My history with bipolar
My history with bipolar, I’m pretty sure, is when I was born. I have a strong suspicion that my maternal grandfathers family had a history of mental illness. I do know, for a fact, that my maternal great-grandfather killed himself with a rifle to the head after his second wife died in childbirth. That left my grandfather and his very young sister orphans at a very young age. I do believe my mother’s brother may have had a history of bipolar illness, undiagnosed however. I do know one of my mother’s cousins, she said, had bipolar. You can never tell, for sure, but enough of a history to make a guess.
My tipping point, when it become evident that I had bipolar, was after the birth of my second child. I became angry, violent and off my rocker, so to speak. One episode I can recall, with horror, was when one of the girls wouldn’t stop crying. I went down to the kitchen and grabbed a sharp knife and stabbed it into the chopping block a few times. Felt so so angry. I almost smashed a handful of plate on the floor one time too. Felt very angry and irritable, to the extreme. I would talk too loudly, exercise too much and everything wouldn’t slow down enough for me. My thoughts were racing. I thought “oh I could write a novel” and “drive to New York City today” in the same 5 minute span. It was like having a horror movie and a nice family movie in my head at the same time.
I sought help at the family doctor. He put me on a antipsychotic and a antidepressant. Unfortunately the antipsychotic slowed me down a lot and I didn’t exercise nearly enough and put on a lot of weight. That drug, Zyprexa, is known for massive weight gain and has been tied to a class action lawsuit in the States for causing diabetes in people.
Fortunately it didn’t take too long for me to get a psychiatrist to see me. She got my drugs adjusted and I was quite stable after that. Had a few dips and bumps along the way since then, but nothing like the horror show of the first 6 months or so, before I sought help.

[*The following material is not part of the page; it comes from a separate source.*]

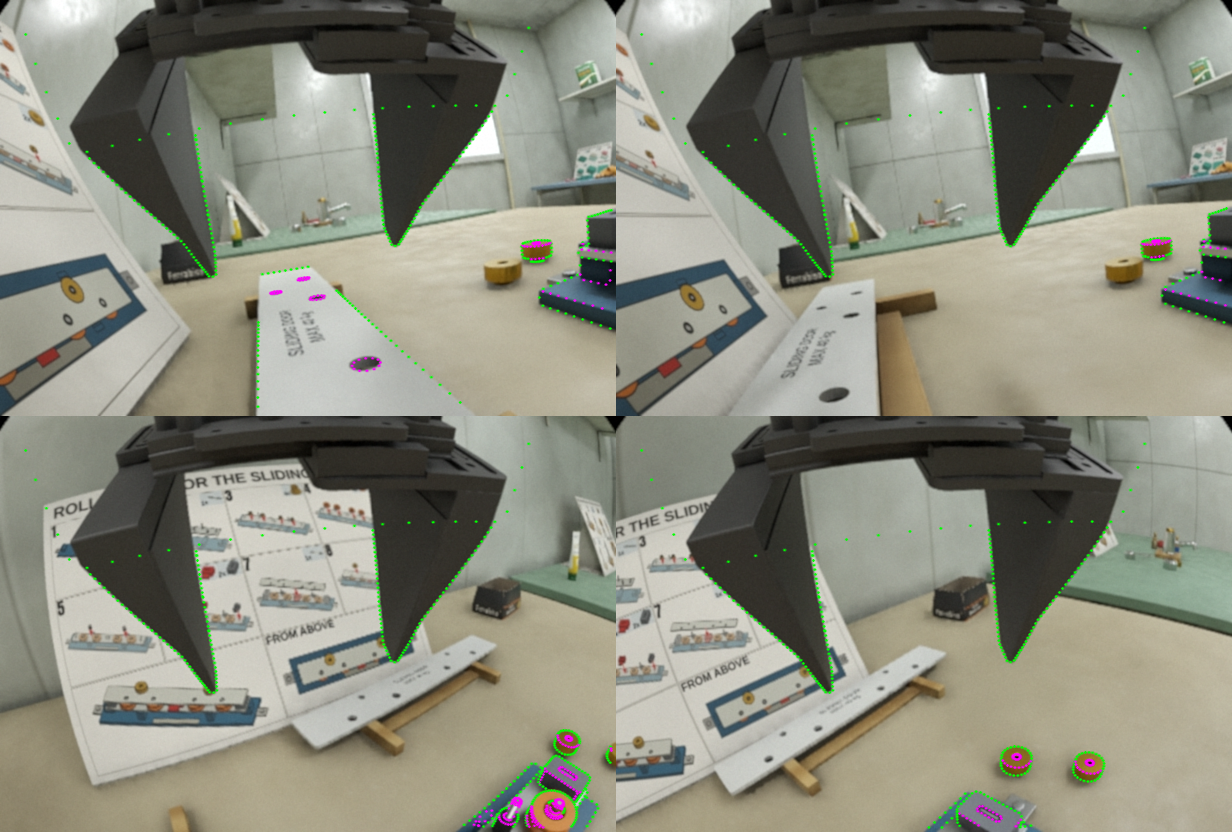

I have trouble focussing on tasks, have trouble making to-do lists and getting those accomplished. Life is a struggle, sometimes, when I feel down and depressed. I have good days where I feel that everything is ticking along nicely and bad days where it’s hard to find hope. Nobody loves me, what’s the point, why do I bother and so forth.
Depression
Depression makes you do silly things that, in the long run, hurt. Like deleting this website in a fit of depression, thereby losing all the information I’d already put down. Oh well, will have to build it back up again, brick by brick of information from the ground up. In general, at the moment, I’m pretty stable mentally. Taking my medications regularly and able to keep on a decent schedule of exercise, food and sleep.